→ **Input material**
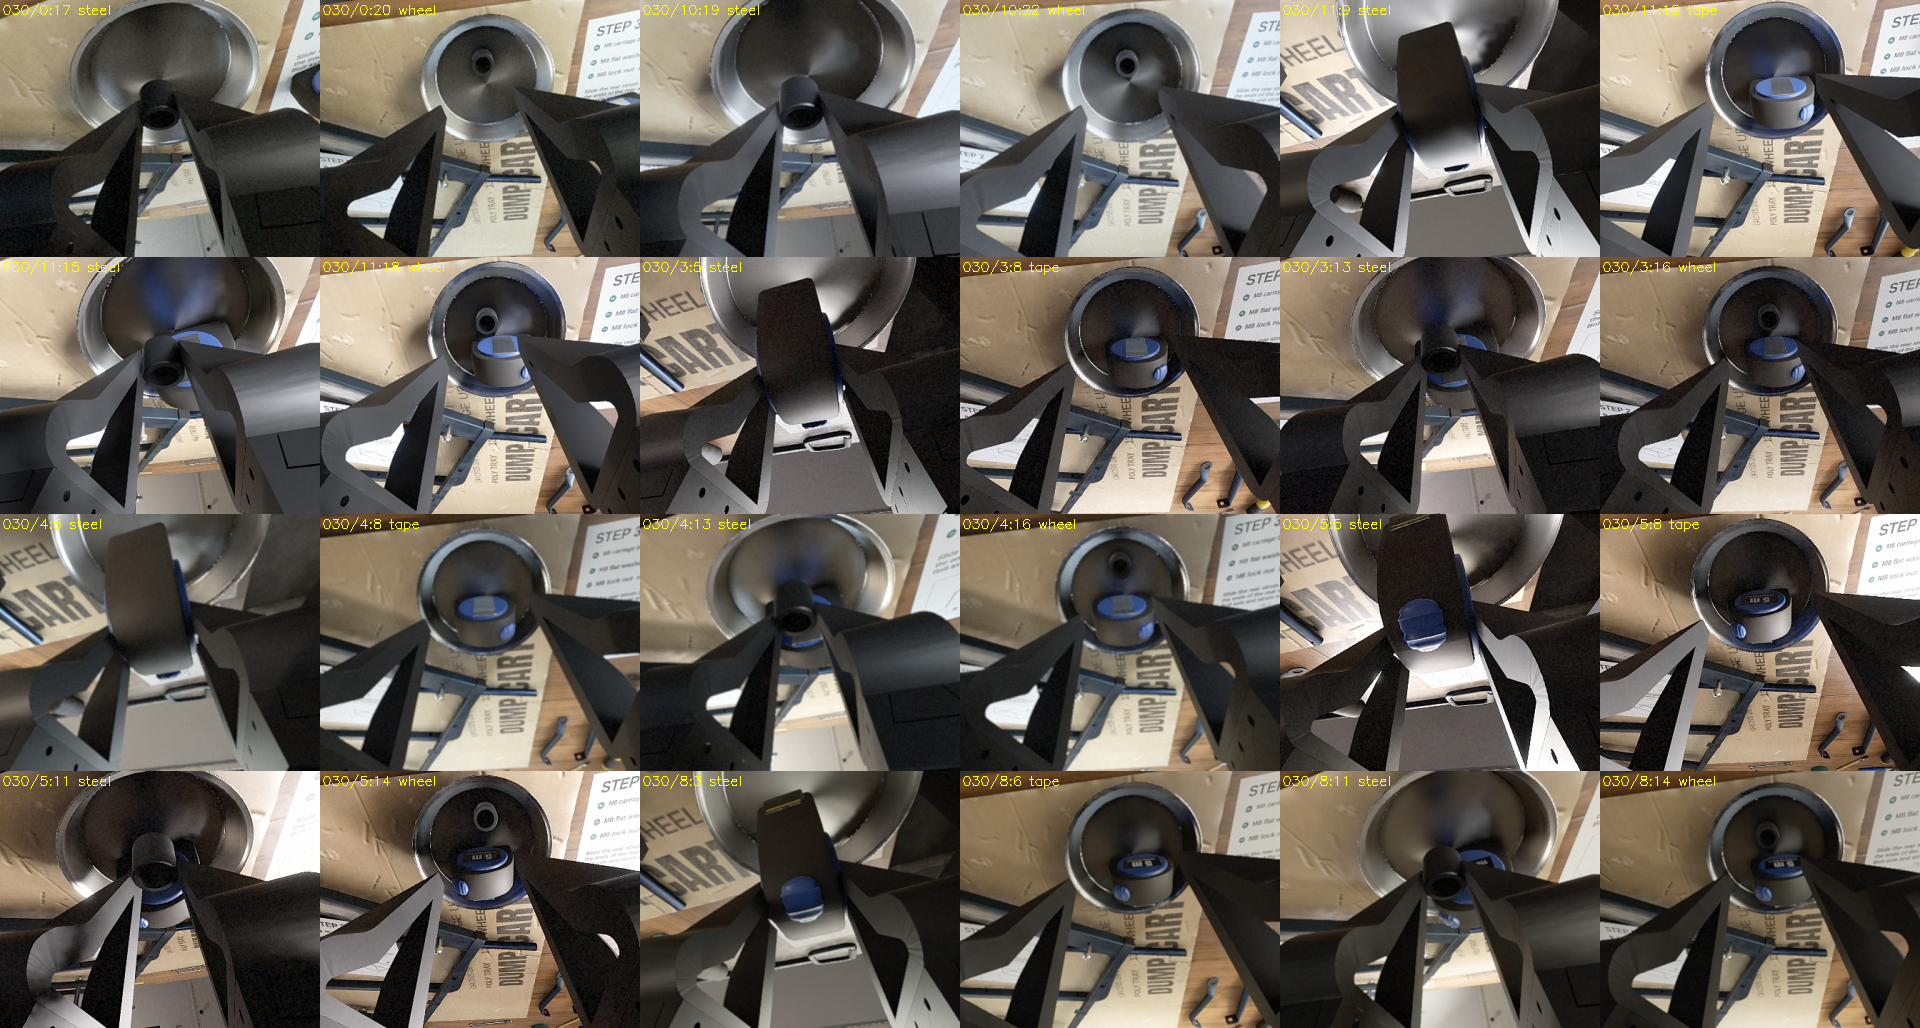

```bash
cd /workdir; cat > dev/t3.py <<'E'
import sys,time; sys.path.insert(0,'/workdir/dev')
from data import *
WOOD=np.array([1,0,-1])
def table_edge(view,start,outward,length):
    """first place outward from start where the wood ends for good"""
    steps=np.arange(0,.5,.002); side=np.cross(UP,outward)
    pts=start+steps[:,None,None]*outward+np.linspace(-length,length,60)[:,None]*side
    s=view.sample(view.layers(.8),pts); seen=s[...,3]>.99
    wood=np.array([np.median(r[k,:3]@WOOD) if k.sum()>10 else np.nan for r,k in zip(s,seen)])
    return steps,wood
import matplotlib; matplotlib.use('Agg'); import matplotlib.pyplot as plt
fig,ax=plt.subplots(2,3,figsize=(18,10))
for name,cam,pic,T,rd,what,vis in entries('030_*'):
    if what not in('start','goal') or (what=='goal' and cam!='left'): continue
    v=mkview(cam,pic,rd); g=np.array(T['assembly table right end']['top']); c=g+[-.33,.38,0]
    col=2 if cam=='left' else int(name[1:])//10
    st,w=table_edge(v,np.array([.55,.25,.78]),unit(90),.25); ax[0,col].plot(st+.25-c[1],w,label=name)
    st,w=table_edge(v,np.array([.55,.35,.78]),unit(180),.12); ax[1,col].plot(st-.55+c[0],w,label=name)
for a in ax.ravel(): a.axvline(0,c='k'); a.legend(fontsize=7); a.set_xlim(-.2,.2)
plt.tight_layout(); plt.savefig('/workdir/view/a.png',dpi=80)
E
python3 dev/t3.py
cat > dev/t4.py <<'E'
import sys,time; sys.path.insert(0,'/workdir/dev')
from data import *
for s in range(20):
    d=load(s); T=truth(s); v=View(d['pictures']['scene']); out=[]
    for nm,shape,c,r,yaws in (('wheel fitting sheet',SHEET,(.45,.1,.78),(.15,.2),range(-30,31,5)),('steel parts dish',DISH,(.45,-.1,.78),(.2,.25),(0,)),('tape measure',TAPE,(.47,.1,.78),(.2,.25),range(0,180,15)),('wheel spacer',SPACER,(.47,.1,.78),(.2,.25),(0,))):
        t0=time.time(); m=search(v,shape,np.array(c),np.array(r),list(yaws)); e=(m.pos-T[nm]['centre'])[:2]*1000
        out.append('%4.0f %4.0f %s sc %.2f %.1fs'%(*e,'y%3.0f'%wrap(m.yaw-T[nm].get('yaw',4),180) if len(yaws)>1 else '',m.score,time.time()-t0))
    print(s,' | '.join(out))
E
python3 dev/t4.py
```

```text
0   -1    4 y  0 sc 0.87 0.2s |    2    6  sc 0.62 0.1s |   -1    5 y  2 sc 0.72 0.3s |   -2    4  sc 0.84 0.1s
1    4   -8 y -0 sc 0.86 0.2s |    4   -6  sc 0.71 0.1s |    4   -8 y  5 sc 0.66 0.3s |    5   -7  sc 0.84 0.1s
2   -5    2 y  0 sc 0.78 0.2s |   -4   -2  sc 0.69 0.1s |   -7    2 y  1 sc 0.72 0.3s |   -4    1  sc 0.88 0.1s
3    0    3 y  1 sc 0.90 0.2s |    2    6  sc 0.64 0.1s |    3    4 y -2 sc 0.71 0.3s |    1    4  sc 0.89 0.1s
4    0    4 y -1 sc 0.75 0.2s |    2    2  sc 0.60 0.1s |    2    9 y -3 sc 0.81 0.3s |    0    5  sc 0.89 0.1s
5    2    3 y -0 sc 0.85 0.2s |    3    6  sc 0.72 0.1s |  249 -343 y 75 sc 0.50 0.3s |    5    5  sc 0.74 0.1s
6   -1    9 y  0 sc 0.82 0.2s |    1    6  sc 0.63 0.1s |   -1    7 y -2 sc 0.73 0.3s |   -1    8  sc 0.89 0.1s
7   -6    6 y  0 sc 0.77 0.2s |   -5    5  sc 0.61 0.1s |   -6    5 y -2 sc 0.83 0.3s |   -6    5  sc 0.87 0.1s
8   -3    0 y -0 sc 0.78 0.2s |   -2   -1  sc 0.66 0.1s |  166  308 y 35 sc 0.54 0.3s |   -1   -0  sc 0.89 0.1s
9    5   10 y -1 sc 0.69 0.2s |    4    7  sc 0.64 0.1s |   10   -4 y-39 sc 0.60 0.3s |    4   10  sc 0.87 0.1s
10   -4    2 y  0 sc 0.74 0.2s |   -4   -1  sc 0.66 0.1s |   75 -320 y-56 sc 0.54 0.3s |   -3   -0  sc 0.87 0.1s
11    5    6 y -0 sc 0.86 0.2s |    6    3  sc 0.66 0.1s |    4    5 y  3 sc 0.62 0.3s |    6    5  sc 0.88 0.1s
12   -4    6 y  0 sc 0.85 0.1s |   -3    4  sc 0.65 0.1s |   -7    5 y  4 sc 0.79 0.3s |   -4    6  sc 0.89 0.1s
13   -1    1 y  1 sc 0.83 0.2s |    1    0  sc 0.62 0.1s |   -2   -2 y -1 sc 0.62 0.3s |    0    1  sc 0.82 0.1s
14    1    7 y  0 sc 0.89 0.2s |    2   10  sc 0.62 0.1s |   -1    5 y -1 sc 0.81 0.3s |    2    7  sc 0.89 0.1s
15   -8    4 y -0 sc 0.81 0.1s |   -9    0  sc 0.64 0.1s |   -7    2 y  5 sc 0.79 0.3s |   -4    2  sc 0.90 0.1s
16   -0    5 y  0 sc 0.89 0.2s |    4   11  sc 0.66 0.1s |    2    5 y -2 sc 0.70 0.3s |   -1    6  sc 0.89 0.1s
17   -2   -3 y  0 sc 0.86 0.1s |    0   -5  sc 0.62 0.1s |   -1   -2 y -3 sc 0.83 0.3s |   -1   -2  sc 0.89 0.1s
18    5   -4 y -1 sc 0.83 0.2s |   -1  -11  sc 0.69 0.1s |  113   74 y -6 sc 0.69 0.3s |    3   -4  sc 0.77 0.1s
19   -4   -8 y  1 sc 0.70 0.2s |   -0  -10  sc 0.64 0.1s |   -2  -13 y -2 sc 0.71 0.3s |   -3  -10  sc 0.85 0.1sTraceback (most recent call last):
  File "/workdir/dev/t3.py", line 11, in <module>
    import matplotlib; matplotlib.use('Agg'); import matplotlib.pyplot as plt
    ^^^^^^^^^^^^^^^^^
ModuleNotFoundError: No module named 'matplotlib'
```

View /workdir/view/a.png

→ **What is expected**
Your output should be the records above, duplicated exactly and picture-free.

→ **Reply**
```bash
cd /workdir; cat > dev/t3.py <<'E'
import sys,time; sys.path.insert(0,'/workdir/dev')
from data import *
WOOD=np.array([1,0,-1])
def table_edge(view,start,outward,length):
    """first place outward from start where the wood ends for good"""
    steps=np.arange(0,.5,.002); side=np.cross(UP,outward)
    pts=start+steps[:,None,None]*outward+np.linspace(-length,length,60)[:,None]*side
    s=view.sample(view.layers(.8),pts); seen=s[...,3]>.99
    wood=np.array([np.median(r[k,:3]@WOOD) if k.sum()>10 else np.nan for r,k in zip(s,seen)])
    return steps,wood
import matplotlib; matplotlib.use('Agg'); import matplotlib.pyplot as plt
fig,ax=plt.subplots(2,3,figsize=(18,10))
for name,cam,pic,T,rd,what,vis in entries('030_*'):
    if what not in('start','goal') or (what=='goal' and cam!='left'): continue
    v=mkview(cam,pic,rd); g=np.array(T['assembly table right end']['top']); c=g+[-.33,.38,0]
    col=2 if cam=='left' else int(name[1:])//10
    st,w=table_edge(v,np.array([.55,.25,.78]),unit(90),.25); ax[0,col].plot(st+.25-c[1],w,label=name)
    st,w=table_edge(v,np.array([.55,.35,.78]),unit(180),.12); ax[1,col].plot(st-.55+c[0],w,label=name)
for a in ax.ravel(): a.axvline(0,c='k'); a.legend(fontsize=7); a.set_xlim(-.2,.2)
plt.tight_layout(); plt.savefig('/workdir/view/a.png',dpi=80)
E
python3 dev/t3.py
cat > dev/t4.py <<'E'
import sys,time; sys.path.insert(0,'/workdir/dev')
from data import *
for s in range(20):
    d=load(s); T=truth(s); v=View(d['pictures']['scene']); out=[]
    for nm,shape,c,r,yaws in (('wheel fitting sheet',SHEET,(.45,.1,.78),(.15,.2),range(-30,31,5)),('steel parts dish',DISH,(.45,-.1,.78),(.2,.25),(0,)),('tape measure',TAPE,(.47,.1,.78),(.2,.25),range(0,180,15)),('wheel spacer',SPACER,(.47,.1,.78),(.2,.25),(0,))):
        t0=time.time(); m=search(v,shape,np.array(c),np.array(r),list(yaws)); e=(m.pos-T[nm]['centre'])[:2]*1000
        out.append('%4.0f %4.0f %s sc %.2f %.1fs'%(*e,'y%3.0f'%wrap(m.yaw-T[nm].get('yaw',4),180) if len(yaws)>1 else '',m.score,time.time()-t0))
    print(s,' | '.join(out))
E
python3 dev/t4.py
```

```text
0   -1    4 y  0 sc 0.87 0.2s |    2    6  sc 0.62 0.1s |   -1    5 y  2 sc 0.72 0.3s |   -2    4  sc 0.84 0.1s
1    4   -8 y -0 sc 0.86 0.2s |    4   -6  sc 0.71 0.1s |    4   -8 y  5 sc 0.66 0.3s |    5   -7  sc 0.84 0.1s
2   -5    2 y  0 sc 0.78 0.2s |   -4   -2  sc 0.69 0.1s |   -7    2 y  1 sc 0.72 0.3s |   -4    1  sc 0.88 0.1s
3    0    3 y  1 sc 0.90 0.2s |    2    6  sc 0.64 0.1s |    3    4 y -2 sc 0.71 0.3s |    1    4  sc 0.89 0.1s
4    0    4 y -1 sc 0.75 0.2s |    2    2  sc 0.60 0.1s |    2    9 y -3 sc 0.81 0.3s |    0    5  sc 0.89 0.1s
5    2    3 y -0 sc 0.85 0.2s |    3    6  sc 0.72 0.1s |  249 -343 y 75 sc 0.50 0.3s |    5    5  sc 0.74 0.1s
6   -1    9 y  0 sc 0.82 0.2s |    1    6  sc 0.63 0.1s |   -1    7 y -2 sc 0.73 0.3s |   -1    8  sc 0.89 0.1s
7   -6    6 y  0 sc 0.77 0.2s |   -5    5  sc 0.61 0.1s |   -6    5 y -2 sc 0.83 0.3s |   -6    5  sc 0.87 0.1s
8   -3    0 y -0 sc 0.78 0.2s |   -2   -1  sc 0.66 0.1s |  166  308 y 35 sc 0.54 0.3s |   -1   -0  sc 0.89 0.1s
9    5   10 y -1 sc 0.69 0.2s |    4    7  sc 0.64 0.1s |   10   -4 y-39 sc 0.60 0.3s |    4   10  sc 0.87 0.1s
10   -4    2 y  0 sc 0.74 0.2s |   -4   -1  sc 0.66 0.1s |   75 -320 y-56 sc 0.54 0.3s |   -3   -0  sc 0.87 0.1s
11    5    6 y -0 sc 0.86 0.2s |    6    3  sc 0.66 0.1s |    4    5 y  3 sc 0.62 0.3s |    6    5  sc 0.88 0.1s
12   -4    6 y  0 sc 0.85 0.1s |   -3    4  sc 0.65 0.1s |   -7    5 y  4 sc 0.79 0.3s |   -4    6  sc 0.89 0.1s
13   -1    1 y  1 sc 0.83 0.2s |    1    0  sc 0.62 0.1s |   -2   -2 y -1 sc 0.62 0.3s |    0    1  sc 0.82 0.1s
14    1    7 y  0 sc 0.89 0.2s |    2   10  sc 0.62 0.1s |   -1    5 y -1 sc 0.81 0.3s |    2    7  sc 0.89 0.1s
15   -8    4 y -0 sc 0.81 0.1s |   -9    0  sc 0.64 0.1s |   -7    2 y  5 sc 0.79 0.3s |   -4    2  sc 0.90 0.1s
16   -0    5 y  0 sc 0.89 0.2s |    4   11  sc 0.66 0.1s |    2    5 y -2 sc 0.70 0.3s |   -1    6  sc 0.89 0.1s
17   -2   -3 y  0 sc 0.86 0.1s |    0   -5  sc 0.62 0.1s |   -1   -2 y -3 sc 0.83 0.3s |   -1   -2  sc 0.89 0.1s
18    5   -4 y -1 sc 0.83 0.2s |   -1  -11  sc 0.69 0.1s |  113   74 y -6 sc 0.69 0.3s |    3   -4  sc 0.77 0.1s
19   -4   -8 y  1 sc 0.70 0.2s |   -0  -10  sc 0.64 0.1s |   -2  -13 y -2 sc 0.71 0.3s |   -3  -10  sc 0.85 0.1sTraceback (most recent call last):
  File "/workdir/dev/t3.py", line 11, in <module>
    import matplotlib; matplotlib.use('Agg'); import matplotlib.pyplot as plt
    ^^^^^^^^^^^^^^^^^
ModuleNotFoundError: No module named 'matplotlib'
```

View /workdir/view/a.png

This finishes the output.